I think in Honey Badger the flips aren't really totally ordered: we may need only one or two flips for each instance of ABA (often none at all), but there are several ABA instances in parallel.

So if we'd use this method, we'd have a separate coin for each proposer (i.e. for each of the parallel ABA instances), but we'd need to reuse the coin from epoch 41's proposer 5 ABA for epoch 42's proposer 5 ABA to avoid having to restart the two-step initialization. The latter could only start once the former has terminated for everyone, we'd need to keep track of how often the coin was flipped (so the simple Term message we introduced wouldn't suffice) and carry that information over to the latter, so we know where to continue with the coin.
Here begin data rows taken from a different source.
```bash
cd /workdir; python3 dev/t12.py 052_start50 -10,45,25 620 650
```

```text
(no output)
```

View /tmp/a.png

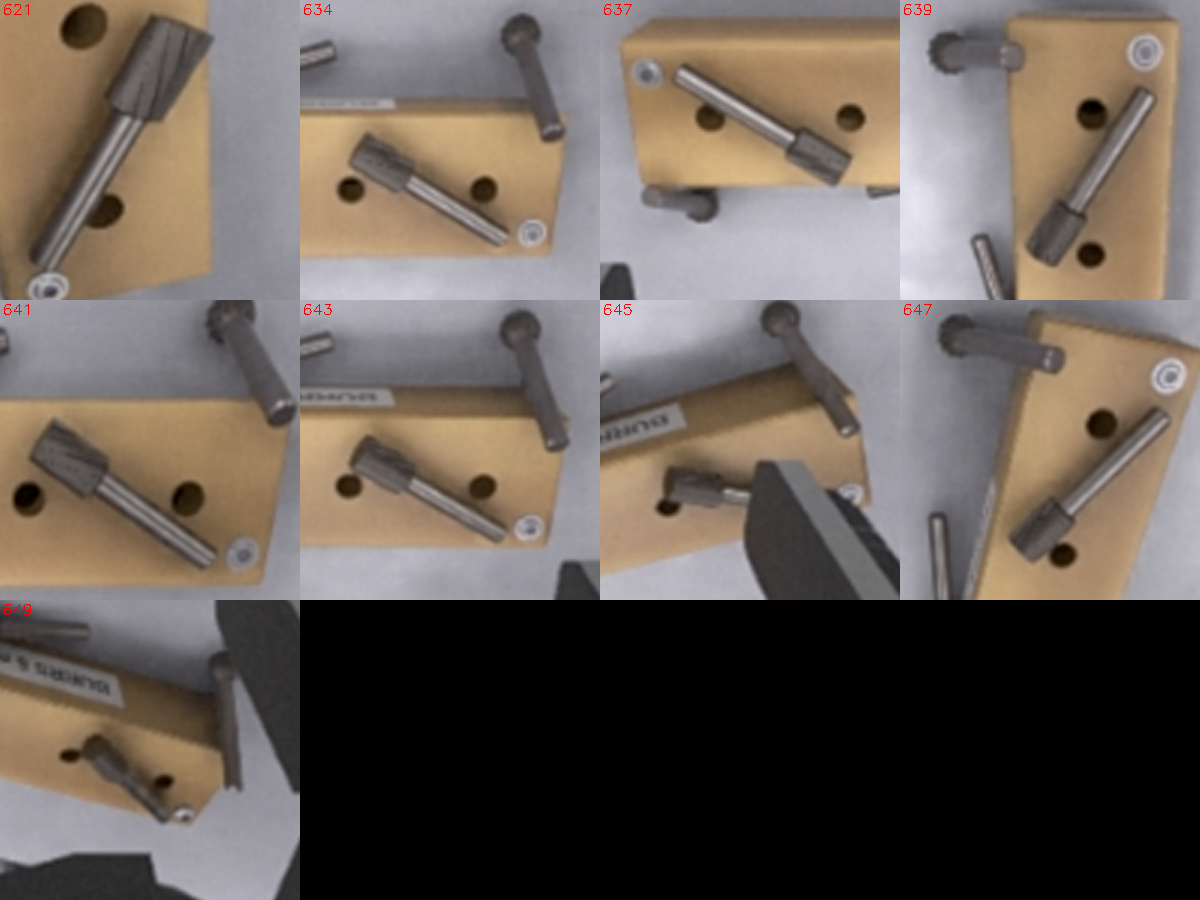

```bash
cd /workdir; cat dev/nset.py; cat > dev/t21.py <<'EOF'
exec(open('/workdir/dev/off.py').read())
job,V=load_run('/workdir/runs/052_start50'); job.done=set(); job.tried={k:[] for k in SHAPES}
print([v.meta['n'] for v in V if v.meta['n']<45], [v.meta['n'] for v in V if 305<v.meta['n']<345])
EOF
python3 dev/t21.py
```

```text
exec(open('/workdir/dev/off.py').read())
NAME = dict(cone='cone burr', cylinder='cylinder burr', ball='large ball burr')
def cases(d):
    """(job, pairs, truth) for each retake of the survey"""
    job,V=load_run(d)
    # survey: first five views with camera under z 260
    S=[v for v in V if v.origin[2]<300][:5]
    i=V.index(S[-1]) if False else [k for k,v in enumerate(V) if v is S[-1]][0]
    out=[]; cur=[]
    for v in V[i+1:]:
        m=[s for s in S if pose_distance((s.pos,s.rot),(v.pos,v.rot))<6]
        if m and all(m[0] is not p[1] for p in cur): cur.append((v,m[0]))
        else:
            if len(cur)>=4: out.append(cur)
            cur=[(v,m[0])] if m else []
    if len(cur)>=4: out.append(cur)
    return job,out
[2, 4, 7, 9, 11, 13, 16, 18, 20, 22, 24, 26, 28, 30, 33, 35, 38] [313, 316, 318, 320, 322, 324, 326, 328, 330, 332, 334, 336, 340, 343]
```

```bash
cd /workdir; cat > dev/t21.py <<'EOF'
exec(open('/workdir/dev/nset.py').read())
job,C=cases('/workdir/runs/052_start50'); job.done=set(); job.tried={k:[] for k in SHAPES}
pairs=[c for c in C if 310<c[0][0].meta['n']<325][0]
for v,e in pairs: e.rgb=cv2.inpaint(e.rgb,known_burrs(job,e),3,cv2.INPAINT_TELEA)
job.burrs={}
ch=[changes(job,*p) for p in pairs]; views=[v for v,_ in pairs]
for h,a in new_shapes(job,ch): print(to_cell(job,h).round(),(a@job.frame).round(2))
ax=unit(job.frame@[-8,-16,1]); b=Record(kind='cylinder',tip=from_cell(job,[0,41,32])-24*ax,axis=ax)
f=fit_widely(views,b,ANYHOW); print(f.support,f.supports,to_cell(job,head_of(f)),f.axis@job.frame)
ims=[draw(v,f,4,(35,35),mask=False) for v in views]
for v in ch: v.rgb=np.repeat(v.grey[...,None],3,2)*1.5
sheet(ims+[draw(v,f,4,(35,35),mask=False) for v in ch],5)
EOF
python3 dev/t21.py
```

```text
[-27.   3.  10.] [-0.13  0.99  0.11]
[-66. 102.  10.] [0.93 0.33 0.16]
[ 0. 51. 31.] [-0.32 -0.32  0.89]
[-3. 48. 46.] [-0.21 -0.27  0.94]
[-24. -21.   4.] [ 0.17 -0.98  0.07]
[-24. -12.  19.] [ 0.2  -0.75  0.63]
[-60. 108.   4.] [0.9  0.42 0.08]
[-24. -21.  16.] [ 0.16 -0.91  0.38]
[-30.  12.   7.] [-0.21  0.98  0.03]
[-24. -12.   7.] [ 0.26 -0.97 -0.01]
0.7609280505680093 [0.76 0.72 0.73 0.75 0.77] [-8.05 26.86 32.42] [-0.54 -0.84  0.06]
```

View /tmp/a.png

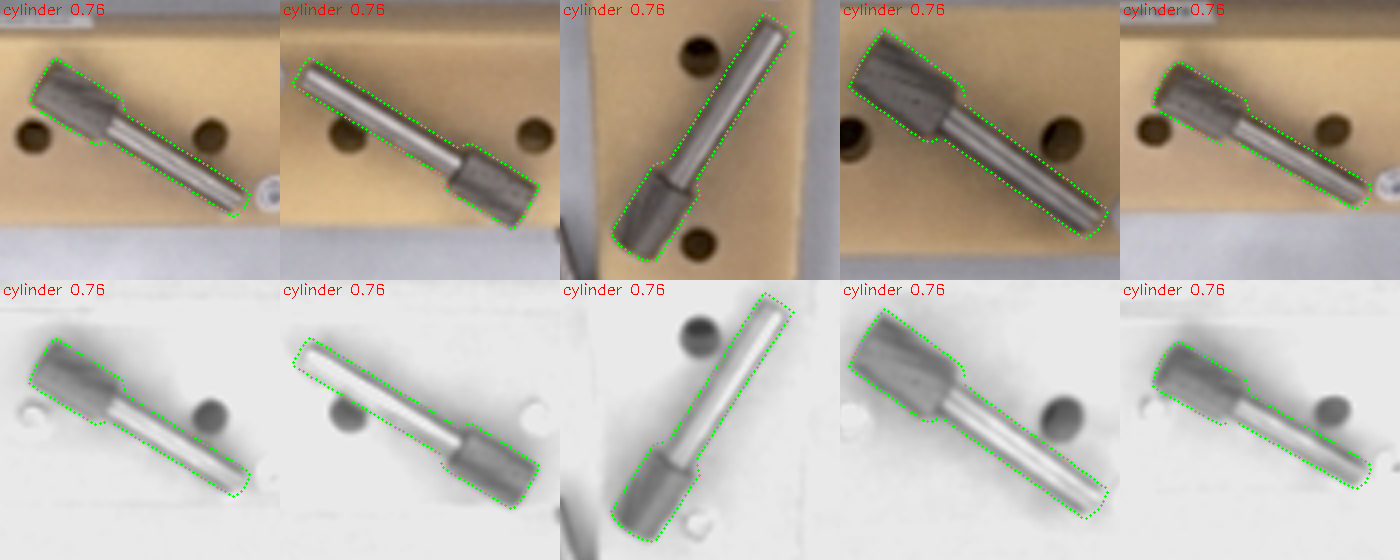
That would complicate the code quite a bit, and introduce a lot more coupling between otherwise independent modules. But I guess that's what you mean by "a bit annoying to implement"…

[ChronusZ]

Good point about needing to keep track of how many coin rounds happened in an epoch. Alternatively you can avoid pipelining on the coins themselves and instead pipeline on the BVAL and AUX messages. Still adds some extra coupling within the ABBA, but removes all the coupling outside of ABBA.

A further alternative is to avoid pipelining entirely and split the coin in two calls: setup and flip, where setup does the first two rounds and flip does the last round. This has the advantage of simplifying the implementation, and if setup is called more than two "message rounds" back, then it shouldn't increase the latency usually, but it is possible for the setup messages to be delayed longer than the other messages, which would then require blocking the flip until the setup finishes.